Breast Pain and Baby Tongue Tie
Most new breastfeeding mothers will experience nipple pain. This can be for a number of reasons such as baby learning to latch on, baby suckling and creating a vacuum to remove colostrum and nipple teat confusion. Occasionally, there can be physiological reasons as to why some mothers experience nipple pain too, such as baby creating a high vacuum, tongue tie, early signs of infection, thrush and blisters.
So what can mums do in preparation for breastfeeding?
During pregnancy, mums will have the opportunity to chat with their midwife about breastfeeding to discuss how it should feel, what to expect especially when milk comes to volume and any difficulties baby may have latching on. There are also several workshops on breastfeeding where mums can seek help and practice different feeding positions.
Tips for the First Week
In the first two weeks, the most common reason for nipple pain and tenderness is attachment and positioning. Here are a few tips:
- Ensure that your baby is positioned comfortably. If it feels wrong take baby off and try again. If you are worried or feel uncomfortable, ask your midwife to assess your feeding and latch.
- Supporting baby’s shoulders with the palm of your hand (cross cradle or underarm hold) allows your baby’s head to tip back slightly
- Make sure that your baby is in straight alignment i.e. His nose is in a straight line with his umbilicus or his ear is in line with his shoulder and hip
- Don’t hold your baby’s head as this pushes the chin and jaw into his chest, place baby’s nose to nipple and chin to breast.
- Stroke his lips with your nipple to encourage him to open wide. Bring baby’s chin in snuggly to the breast, nipple to nose. The nipple will fall into baby’s mouth and the tip of the nipple will be at the junction of his soft and hard palate
- His tongue will be over his gums and his upper lip may be flat or slightly flared out – you are unlikely to see what his bottom lip is doing
- When you want to bring baby off before he self-detaches you can break the seal. Place a clean finger in the side of his mouth and this will break the vacuum.
- Gentle hand expression, breast massage, and cool flannels can help to relieve the fullness of breasts when milk comes in.
A baby with a tongue tie will not be able to elevate his tongue fully to the hard palate, he may be restricted in moving his tongue within the mouth, may not be able to protrude the tip of the tongue past the gum line and not be able to ‘pull tongues.’
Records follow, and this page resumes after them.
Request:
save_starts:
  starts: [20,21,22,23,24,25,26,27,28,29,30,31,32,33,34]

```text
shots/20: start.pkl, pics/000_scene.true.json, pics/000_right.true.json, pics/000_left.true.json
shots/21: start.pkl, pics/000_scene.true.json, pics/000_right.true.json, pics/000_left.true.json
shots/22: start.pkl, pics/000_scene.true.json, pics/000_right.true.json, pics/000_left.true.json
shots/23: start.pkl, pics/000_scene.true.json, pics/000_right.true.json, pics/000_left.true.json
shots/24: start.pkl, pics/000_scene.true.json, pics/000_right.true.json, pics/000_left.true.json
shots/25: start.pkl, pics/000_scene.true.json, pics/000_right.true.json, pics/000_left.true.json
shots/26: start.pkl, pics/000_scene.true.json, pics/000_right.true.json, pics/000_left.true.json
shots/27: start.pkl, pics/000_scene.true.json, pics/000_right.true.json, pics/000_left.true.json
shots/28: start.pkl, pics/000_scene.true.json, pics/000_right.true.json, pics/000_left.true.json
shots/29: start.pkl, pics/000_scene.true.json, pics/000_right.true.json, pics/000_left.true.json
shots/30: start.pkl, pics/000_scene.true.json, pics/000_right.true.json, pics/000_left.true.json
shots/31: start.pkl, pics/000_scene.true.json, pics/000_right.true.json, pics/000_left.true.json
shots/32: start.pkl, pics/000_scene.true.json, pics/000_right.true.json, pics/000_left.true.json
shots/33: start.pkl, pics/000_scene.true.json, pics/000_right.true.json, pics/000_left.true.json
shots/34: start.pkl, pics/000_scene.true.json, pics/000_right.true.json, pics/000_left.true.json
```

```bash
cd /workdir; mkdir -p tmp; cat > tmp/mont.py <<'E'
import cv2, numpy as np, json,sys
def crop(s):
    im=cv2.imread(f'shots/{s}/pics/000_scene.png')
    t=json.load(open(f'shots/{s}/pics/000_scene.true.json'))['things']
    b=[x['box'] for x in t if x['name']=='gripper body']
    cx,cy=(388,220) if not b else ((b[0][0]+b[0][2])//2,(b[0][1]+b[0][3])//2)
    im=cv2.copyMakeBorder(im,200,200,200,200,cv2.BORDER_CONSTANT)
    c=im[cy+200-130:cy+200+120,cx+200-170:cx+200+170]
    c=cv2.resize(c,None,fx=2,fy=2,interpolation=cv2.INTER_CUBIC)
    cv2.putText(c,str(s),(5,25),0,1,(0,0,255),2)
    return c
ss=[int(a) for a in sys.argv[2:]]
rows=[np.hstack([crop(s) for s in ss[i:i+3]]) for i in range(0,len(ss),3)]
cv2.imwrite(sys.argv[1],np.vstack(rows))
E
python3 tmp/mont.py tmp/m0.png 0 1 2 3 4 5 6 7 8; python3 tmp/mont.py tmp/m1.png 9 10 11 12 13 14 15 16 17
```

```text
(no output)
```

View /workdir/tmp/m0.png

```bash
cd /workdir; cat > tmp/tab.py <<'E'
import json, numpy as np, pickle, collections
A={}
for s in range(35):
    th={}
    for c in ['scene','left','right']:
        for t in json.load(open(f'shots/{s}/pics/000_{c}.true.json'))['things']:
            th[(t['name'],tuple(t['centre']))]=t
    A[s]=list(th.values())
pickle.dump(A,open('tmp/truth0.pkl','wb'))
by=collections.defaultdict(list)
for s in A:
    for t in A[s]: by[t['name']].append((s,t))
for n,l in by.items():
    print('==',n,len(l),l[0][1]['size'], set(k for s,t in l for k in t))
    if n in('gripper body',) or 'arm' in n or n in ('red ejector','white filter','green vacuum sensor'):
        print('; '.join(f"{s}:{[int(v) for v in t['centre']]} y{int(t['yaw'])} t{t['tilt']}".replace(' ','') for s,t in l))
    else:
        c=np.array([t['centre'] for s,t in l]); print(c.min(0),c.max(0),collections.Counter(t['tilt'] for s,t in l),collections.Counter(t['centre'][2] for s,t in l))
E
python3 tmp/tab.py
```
Tongue Tie can affect milk intake, milk supply and baby’s development so it is important to identify this as soon as possible. Keep an eye on the nappies too, if stools are slow to change and nappies dry then milk is slow coming in or baby isn’t feeding well and it is usually a latch issue to effectively remove milk.
- It is important that a full breastfeed is observed and that mum is asked how her baby feeds in relation to sucking and swallowing bursts, tongue movement, excessive swallowing of air etc.
- If nipple pain is persistent, ask your midwife to look into baby’s mouth and check for any tongue restrictions. Any restriction of the tongue can result in nipple pain, nipple distortion and ineffective milk transfer.
- If there is a tongue restriction, you will be referred to a specialist Lactation Consultant or Tongue Tie Clinic for a feeding assessment and also treatment.
- During this time, mums will be supported to express and maintain milk production until the tongue tie can be released. A Double Electric Breast Pump may compliment this to ensure that the breasts are effectively emptied.
- If baby requires supplementation for supporting growth and development, mum can use the supplementary nursing system, cup feed or the Calma Feeding Device to support and encourage the sucking and tongue action associated with breastfeeding
- It can take time for an infant to relearn how to feed effectively after a tongue tie release, some mums adapt their feeding technique and position to optimise a more comfortable latch.
- Continued breastfeeding and lactation support is required to ensure that the frenulum doesn’t reconnect and reassure mum that all is well with breastfeeding, baby is growing and developing as expected.